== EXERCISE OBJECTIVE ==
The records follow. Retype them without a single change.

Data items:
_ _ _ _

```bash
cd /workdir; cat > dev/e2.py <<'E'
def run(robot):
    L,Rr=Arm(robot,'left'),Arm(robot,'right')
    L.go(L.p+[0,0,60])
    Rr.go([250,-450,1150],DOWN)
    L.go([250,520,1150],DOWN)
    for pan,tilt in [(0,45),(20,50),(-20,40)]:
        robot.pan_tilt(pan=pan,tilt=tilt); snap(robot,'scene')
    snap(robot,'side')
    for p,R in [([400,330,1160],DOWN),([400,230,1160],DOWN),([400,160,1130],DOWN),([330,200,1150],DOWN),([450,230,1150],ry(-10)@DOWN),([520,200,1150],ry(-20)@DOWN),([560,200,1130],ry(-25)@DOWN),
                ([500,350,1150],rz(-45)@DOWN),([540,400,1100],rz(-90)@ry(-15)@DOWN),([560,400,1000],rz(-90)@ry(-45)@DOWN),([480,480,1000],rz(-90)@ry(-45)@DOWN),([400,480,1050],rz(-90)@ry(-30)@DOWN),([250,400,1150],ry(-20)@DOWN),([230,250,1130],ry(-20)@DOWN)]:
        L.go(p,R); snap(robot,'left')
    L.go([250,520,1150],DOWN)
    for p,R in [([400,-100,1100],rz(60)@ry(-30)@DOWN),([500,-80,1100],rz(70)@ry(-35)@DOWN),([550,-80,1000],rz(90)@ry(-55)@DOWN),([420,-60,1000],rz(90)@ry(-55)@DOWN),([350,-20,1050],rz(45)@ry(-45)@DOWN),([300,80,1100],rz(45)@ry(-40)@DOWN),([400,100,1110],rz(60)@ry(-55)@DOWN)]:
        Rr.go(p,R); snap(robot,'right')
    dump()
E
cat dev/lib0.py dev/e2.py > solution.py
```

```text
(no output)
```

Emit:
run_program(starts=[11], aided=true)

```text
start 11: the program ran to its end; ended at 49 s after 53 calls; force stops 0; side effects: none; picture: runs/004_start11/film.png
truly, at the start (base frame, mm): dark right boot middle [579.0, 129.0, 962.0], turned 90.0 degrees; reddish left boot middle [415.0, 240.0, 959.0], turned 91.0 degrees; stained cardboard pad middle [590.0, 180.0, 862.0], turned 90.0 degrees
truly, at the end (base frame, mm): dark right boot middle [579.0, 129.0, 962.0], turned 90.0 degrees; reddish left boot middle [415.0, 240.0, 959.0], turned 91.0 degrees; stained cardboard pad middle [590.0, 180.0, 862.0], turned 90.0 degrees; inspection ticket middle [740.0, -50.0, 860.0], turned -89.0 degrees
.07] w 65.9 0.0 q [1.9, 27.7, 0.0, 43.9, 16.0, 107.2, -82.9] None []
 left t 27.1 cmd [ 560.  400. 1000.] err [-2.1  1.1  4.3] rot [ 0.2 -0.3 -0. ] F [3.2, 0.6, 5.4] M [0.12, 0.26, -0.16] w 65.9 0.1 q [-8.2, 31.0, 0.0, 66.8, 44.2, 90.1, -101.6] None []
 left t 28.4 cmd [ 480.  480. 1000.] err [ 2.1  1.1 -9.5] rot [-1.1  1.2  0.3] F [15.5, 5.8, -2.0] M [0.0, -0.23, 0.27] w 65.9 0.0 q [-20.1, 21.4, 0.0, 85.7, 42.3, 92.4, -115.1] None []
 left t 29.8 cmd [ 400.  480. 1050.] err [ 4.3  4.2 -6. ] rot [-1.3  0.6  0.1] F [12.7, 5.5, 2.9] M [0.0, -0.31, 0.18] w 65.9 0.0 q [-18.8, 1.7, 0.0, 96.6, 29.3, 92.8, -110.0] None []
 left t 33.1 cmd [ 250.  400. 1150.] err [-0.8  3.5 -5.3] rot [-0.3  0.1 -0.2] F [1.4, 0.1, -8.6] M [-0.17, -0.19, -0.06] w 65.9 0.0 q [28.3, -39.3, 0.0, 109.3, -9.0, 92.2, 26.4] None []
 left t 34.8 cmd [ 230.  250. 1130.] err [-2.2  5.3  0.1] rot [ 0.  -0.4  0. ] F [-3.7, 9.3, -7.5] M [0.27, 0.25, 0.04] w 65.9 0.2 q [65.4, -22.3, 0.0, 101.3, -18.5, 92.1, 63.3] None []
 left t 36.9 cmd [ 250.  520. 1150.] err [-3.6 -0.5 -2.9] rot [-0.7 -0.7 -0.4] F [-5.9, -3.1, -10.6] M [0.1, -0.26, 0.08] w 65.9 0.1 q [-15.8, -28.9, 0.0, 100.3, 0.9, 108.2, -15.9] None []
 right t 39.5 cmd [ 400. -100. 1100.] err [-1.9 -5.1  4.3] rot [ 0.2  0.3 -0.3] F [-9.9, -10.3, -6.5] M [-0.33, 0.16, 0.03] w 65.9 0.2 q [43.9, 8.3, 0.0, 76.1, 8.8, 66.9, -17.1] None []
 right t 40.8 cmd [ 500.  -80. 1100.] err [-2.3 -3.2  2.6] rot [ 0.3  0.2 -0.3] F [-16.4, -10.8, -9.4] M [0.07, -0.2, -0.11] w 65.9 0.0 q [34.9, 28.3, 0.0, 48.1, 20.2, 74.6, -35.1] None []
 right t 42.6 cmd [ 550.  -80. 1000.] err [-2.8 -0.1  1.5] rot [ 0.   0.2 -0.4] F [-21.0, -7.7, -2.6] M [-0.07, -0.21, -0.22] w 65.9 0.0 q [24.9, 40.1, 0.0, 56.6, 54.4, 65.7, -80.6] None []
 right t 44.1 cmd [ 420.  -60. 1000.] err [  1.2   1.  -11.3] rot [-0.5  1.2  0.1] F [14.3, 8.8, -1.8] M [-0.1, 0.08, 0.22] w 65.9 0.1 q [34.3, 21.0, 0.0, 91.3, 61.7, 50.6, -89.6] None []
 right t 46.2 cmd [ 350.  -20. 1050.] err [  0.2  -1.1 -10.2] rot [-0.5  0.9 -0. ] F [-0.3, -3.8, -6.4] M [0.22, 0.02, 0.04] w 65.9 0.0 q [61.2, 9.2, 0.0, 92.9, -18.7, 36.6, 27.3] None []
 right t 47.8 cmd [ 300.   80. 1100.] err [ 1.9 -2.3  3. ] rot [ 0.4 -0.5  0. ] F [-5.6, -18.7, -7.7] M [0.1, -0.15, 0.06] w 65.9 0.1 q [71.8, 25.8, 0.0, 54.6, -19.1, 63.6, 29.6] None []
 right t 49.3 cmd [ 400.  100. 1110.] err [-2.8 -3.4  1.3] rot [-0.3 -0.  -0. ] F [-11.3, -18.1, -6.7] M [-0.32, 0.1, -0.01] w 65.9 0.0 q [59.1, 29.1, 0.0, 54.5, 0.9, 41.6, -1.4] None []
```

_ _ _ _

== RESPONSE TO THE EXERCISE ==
```bash
cd /workdir; cat > dev/e2.py <<'E'
def run(robot):
    L,Rr=Arm(robot,'left'),Arm(robot,'right')
    L.go(L.p+[0,0,60])
    Rr.go([250,-450,1150],DOWN)
    L.go([250,520,1150],DOWN)
    for pan,tilt in [(0,45),(20,50),(-20,40)]:
        robot.pan_tilt(pan=pan,tilt=tilt); snap(robot,'scene')
    snap(robot,'side')
    for p,R in [([400,330,1160],DOWN),([400,230,1160],DOWN),([400,160,1130],DOWN),([330,200,1150],DOWN),([450,230,1150],ry(-10)@DOWN),([520,200,1150],ry(-20)@DOWN),([560,200,1130],ry(-25)@DOWN),
                ([500,350,1150],rz(-45)@DOWN),([540,400,1100],rz(-90)@ry(-15)@DOWN),([560,400,1000],rz(-90)@ry(-45)@DOWN),([480,480,1000],rz(-90)@ry(-45)@DOWN),([400,480,1050],rz(-90)@ry(-30)@DOWN),([250,400,1150],ry(-20)@DOWN),([230,250,1130],ry(-20)@DOWN)]:
        L.go(p,R); snap(robot,'left')
    L.go([250,520,1150],DOWN)
    for p,R in [([400,-100,1100],rz(60)@ry(-30)@DOWN),([500,-80,1100],rz(70)@ry(-35)@DOWN),([550,-80,1000],rz(90)@ry(-55)@DOWN),([420,-60,1000],rz(90)@ry(-55)@DOWN),([350,-20,1050],rz(45)@ry(-45)@DOWN),([300,80,1100],rz(45)@ry(-40)@DOWN),([400,100,1110],rz(60)@ry(-55)@DOWN)]:
        Rr.go(p,R); snap(robot,'right')
    dump()
E
cat dev/lib0.py dev/e2.py > solution.py
```

```text
(no output)
```

Emit:
run_program(starts=[11], aided=true)

```text
start 11: the program ran to its end; ended at 49 s after 53 calls; force stops 0; side effects: none; picture: runs/004_start11/film.png
truly, at the start (base frame, mm): dark right boot middle [579.0, 129.0, 962.0], turned 90.0 degrees; reddish left boot middle [415.0, 240.0, 959.0], turned 91.0 degrees; stained cardboard pad middle [590.0, 180.0, 862.0], turned 90.0 degrees
truly, at the end (base frame, mm): dark right boot middle [579.0, 129.0, 962.0], turned 90.0 degrees; reddish left boot middle [415.0, 240.0, 959.0], turned 91.0 degrees; stained cardboard pad middle [590.0, 180.0, 862.0], turned 90.0 degrees; inspection ticket middle [740.0, -50.0, 860.0], turned -89.0 degrees
.07] w 65.9 0.0 q [1.9, 27.7, 0.0, 43.9, 16.0, 107.2, -82.9] None []
 left t 27.1 cmd [ 560.  400. 1000.] err [-2.1  1.1  4.3] rot [ 0.2 -0.3 -0. ] F [3.2, 0.6, 5.4] M [0.12, 0.26, -0.16] w 65.9 0.1 q [-8.2, 31.0, 0.0, 66.8, 44.2, 90.1, -101.6] None []
 left t 28.4 cmd [ 480.  480. 1000.] err [ 2.1  1.1 -9.5] rot [-1.1  1.2  0.3] F [15.5, 5.8, -2.0] M [0.0, -0.23, 0.27] w 65.9 0.0 q [-20.1, 21.4, 0.0, 85.7, 42.3, 92.4, -115.1] None []
 left t 29.8 cmd [ 400.  480. 1050.] err [ 4.3  4.2 -6. ] rot [-1.3  0.6  0.1] F [12.7, 5.5, 2.9] M [0.0, -0.31, 0.18] w 65.9 0.0 q [-18.8, 1.7, 0.0, 96.6, 29.3, 92.8, -110.0] None []
 left t 33.1 cmd [ 250.  400. 1150.] err [-0.8  3.5 -5.3] rot [-0.3  0.1 -0.2] F [1.4, 0.1, -8.6] M [-0.17, -0.19, -0.06] w 65.9 0.0 q [28.3, -39.3, 0.0, 109.3, -9.0, 92.2, 26.4] None []
 left t 34.8 cmd [ 230.  250. 1130.] err [-2.2  5.3  0.1] rot [ 0.  -0.4  0. ] F [-3.7, 9.3, -7.5] M [0.27, 0.25, 0.04] w 65.9 0.2 q [65.4, -22.3, 0.0, 101.3, -18.5, 92.1, 63.3] None []
 left t 36.9 cmd [ 250.  520. 1150.] err [-3.6 -0.5 -2.9] rot [-0.7 -0.7 -0.4] F [-5.9, -3.1, -10.6] M [0.1, -0.26, 0.08] w 65.9 0.1 q [-15.8, -28.9, 0.0, 100.3, 0.9, 108.2, -15.9] None []
 right t 39.5 cmd [ 400. -100. 1100.] err [-1.9 -5.1  4.3] rot [ 0.2  0.3 -0.3] F [-9.9, -10.3, -6.5] M [-0.33, 0.16, 0.03] w 65.9 0.2 q [43.9, 8.3, 0.0, 76.1, 8.8, 66.9, -17.1] None []
 right t 40.8 cmd [ 500.  -80. 1100.] err [-2.3 -3.2  2.6] rot [ 0.3  0.2 -0.3] F [-16.4, -10.8, -9.4] M [0.07, -0.2, -0.11] w 65.9 0.0 q [34.9, 28.3, 0.0, 48.1, 20.2, 74.6, -35.1] None []
 right t 42.6 cmd [ 550.  -80. 1000.] err [-2.8 -0.1  1.5] rot [ 0.   0.2 -0.4] F [-21.0, -7.7, -2.6] M [-0.07, -0.21, -0.22] w 65.9 0.0 q [24.9, 40.1, 0.0, 56.6, 54.4, 65.7, -80.6] None []
 right t 44.1 cmd [ 420.  -60. 1000.] err [  1.2   1.  -11.3] rot [-0.5  1.2  0.1] F [14.3, 8.8, -1.8] M [-0.1, 0.08, 0.22] w 65.9 0.1 q [34.3, 21.0, 0.0, 91.3, 61.7, 50.6, -89.6] None []
 right t 46.2 cmd [ 350.  -20. 1050.] err [  0.2  -1.1 -10.2] rot [-0.5  0.9 -0. ] F [-0.3, -3.8, -6.4] M [0.22, 0.02, 0.04] w 65.9 0.0 q [61.2, 9.2, 0.0, 92.9, -18.7, 36.6, 27.3] None []
 right t 47.8 cmd [ 300.   80. 1100.] err [ 1.9 -2.3  3. ] rot [ 0.4 -0.5  0. ] F [-5.6, -18.7, -7.7] M [0.1, -0.15, 0.06] w 65.9 0.1 q [71.8, 25.8, 0.0, 54.6, -19.1, 63.6, 29.6] None []
 right t 49.3 cmd [ 400.  100. 1110.] err [-2.8 -3.4  1.3] rot [-0.3 -0.  -0. ] F [-11.3, -18.1, -6.7] M [-0.32, 0.1, -0.01] w 65.9 0.0 q [59.1, 29.1, 0.0, 54.5, 0.9, 41.6, -1.4] None []
```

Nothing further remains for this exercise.